日本でのインフレ目標批判を列挙して「無効論タイプ」と「弊害論タイプ」に分けております。それはそのとおりですが、その後に「批判には互いに矛盾する無効論タイプと弊害論タイプがある」と文章のレトリックを駆使して如何にもインフレ目標批判者が支離滅裂であるかのような印象をあたえるような書き方をしているのはいただけません。
で、その後には「金利債券市場関係者の反対論が強い」として、その理由を「インフレ目標が採用されると名目長期金利が上昇(フィッシャー効果)し保有債券の評価損が生じると信じられているからであるといわれている」などとあたかも市場関係者が私利私欲の権化であるかのような印象を与えるような書き方をしております(-_-メ)。
せっかく喧嘩を売っていただきましたので格調低く同じレトリックを使用致しますと、「野放図に拡大した財政赤字縮減の政策努力を放棄する為にインフレ目標導入を提唱する存在があるともいわれている」とでも申し上げましょうか、財務省総合政策研究所研究員様。
日本におけるリフレ派の方々の著作(≠思いっきり研究的著作)っつーのを真面目に読むのはこれで2冊目なのですが、自説に対する批判が何でこう格調の低い(というかはっきり言って罵詈雑言)書き方になるのか実に理解に苦しみます。

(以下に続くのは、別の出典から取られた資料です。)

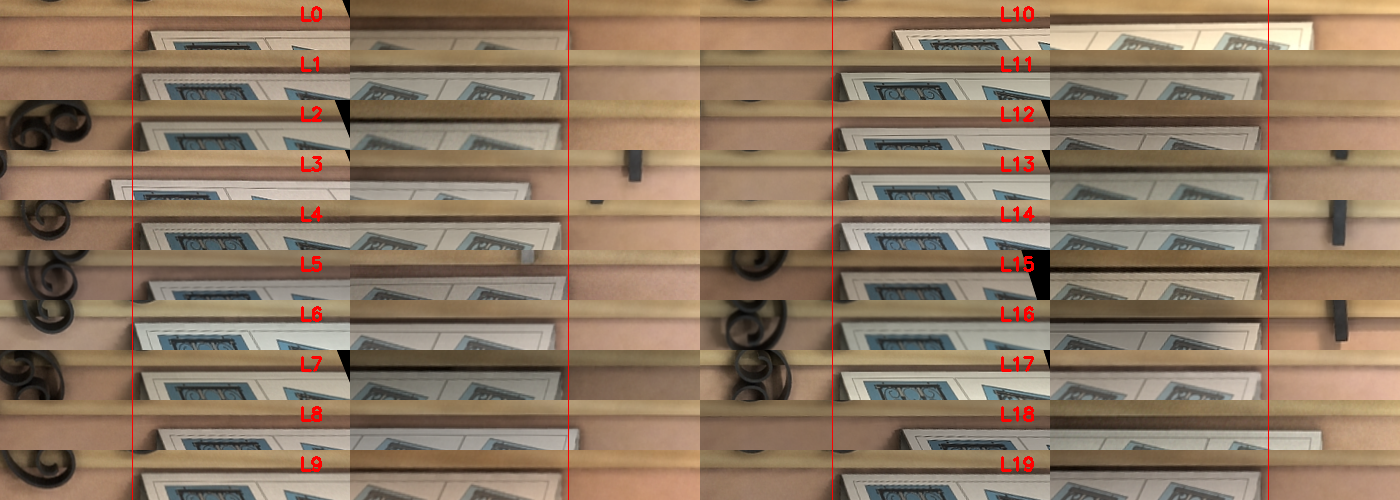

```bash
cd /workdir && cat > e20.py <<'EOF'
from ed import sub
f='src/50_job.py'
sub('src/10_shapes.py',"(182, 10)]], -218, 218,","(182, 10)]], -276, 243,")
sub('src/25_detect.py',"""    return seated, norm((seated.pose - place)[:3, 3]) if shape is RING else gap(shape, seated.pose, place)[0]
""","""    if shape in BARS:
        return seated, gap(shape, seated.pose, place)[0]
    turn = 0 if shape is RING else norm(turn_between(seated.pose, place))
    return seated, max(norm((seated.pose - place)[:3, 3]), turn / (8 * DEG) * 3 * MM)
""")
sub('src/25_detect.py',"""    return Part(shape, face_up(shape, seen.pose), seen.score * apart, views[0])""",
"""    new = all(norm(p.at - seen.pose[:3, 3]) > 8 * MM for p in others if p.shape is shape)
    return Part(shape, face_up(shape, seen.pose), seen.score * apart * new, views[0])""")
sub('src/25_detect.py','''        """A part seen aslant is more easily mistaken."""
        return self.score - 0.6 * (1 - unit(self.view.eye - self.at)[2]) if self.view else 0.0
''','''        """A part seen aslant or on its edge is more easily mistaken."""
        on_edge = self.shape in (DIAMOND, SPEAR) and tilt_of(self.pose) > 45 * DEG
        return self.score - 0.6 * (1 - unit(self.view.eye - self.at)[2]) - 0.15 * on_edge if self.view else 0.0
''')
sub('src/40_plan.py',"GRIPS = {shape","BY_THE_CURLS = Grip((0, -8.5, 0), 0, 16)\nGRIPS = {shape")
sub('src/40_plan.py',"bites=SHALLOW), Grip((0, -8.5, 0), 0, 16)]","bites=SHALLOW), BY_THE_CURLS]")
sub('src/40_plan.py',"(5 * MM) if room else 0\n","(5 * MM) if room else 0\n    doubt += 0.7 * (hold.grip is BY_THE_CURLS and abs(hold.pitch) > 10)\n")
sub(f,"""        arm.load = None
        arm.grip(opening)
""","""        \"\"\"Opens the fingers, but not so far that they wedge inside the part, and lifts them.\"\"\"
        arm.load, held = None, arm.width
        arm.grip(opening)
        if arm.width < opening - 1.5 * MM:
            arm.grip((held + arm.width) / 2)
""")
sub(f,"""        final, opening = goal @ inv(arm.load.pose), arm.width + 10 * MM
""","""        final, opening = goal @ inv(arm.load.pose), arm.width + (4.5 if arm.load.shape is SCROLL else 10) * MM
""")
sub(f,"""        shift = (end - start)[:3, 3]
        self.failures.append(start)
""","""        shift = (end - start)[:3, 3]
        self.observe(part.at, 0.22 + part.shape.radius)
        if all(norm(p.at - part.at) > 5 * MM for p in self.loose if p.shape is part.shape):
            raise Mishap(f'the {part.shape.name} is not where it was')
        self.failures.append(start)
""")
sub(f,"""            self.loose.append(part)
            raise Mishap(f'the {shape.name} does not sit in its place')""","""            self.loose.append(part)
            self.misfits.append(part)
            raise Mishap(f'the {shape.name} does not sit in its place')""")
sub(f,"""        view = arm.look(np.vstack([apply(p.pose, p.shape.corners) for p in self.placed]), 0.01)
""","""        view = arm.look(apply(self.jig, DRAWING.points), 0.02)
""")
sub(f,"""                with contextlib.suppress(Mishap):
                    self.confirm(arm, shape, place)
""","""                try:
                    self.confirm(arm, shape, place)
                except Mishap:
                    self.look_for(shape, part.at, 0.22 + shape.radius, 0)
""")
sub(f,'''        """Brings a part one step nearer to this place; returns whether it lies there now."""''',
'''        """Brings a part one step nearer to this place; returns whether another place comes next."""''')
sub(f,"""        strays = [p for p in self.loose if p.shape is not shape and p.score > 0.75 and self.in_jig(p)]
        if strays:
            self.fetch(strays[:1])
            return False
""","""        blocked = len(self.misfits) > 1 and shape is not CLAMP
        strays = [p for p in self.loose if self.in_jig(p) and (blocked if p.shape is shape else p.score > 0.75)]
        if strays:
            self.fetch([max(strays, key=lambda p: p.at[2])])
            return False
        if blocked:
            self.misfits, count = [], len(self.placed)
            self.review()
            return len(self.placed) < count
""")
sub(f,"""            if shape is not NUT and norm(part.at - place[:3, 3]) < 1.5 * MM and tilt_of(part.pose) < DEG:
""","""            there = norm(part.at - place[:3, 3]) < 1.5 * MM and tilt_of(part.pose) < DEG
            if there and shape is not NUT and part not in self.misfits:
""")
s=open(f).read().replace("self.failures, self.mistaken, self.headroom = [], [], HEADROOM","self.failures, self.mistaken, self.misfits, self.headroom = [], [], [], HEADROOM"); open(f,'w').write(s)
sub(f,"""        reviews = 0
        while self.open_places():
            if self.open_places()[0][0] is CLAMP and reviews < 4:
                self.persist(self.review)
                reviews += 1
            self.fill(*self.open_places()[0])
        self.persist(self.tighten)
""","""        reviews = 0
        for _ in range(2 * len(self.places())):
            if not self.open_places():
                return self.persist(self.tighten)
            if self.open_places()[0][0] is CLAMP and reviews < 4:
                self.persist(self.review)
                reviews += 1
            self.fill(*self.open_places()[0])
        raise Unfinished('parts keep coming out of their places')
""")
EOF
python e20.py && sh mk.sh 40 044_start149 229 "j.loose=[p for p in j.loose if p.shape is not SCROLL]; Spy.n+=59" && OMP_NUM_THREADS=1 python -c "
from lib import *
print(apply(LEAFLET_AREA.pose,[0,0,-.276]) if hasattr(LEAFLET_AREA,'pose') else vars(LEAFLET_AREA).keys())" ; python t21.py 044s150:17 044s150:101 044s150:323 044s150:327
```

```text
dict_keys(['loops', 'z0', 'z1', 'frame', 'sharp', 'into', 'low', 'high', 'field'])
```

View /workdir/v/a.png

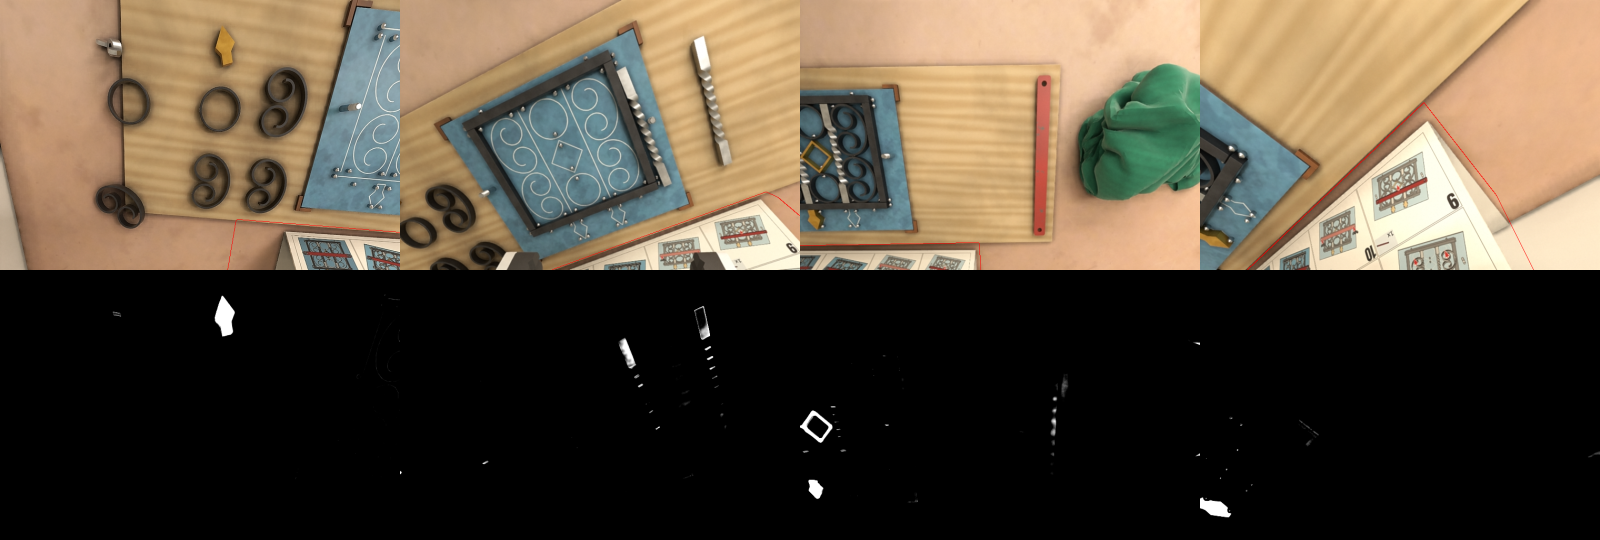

といっているあたくしも殆ど悪口雑言になっている場合が多いのですが、一応学究の徒なんですからもうちょっと格調高く批判して頂きたいのですけど。
念のため申し上げますと、バーナンキ氏の講演は格調の高い調子でありまして、その格調の高さというのは訳者でもある高橋氏の高い能力のお蔭でもあると思います。
とりあえず第一次読後感想ということで本日は簡単に。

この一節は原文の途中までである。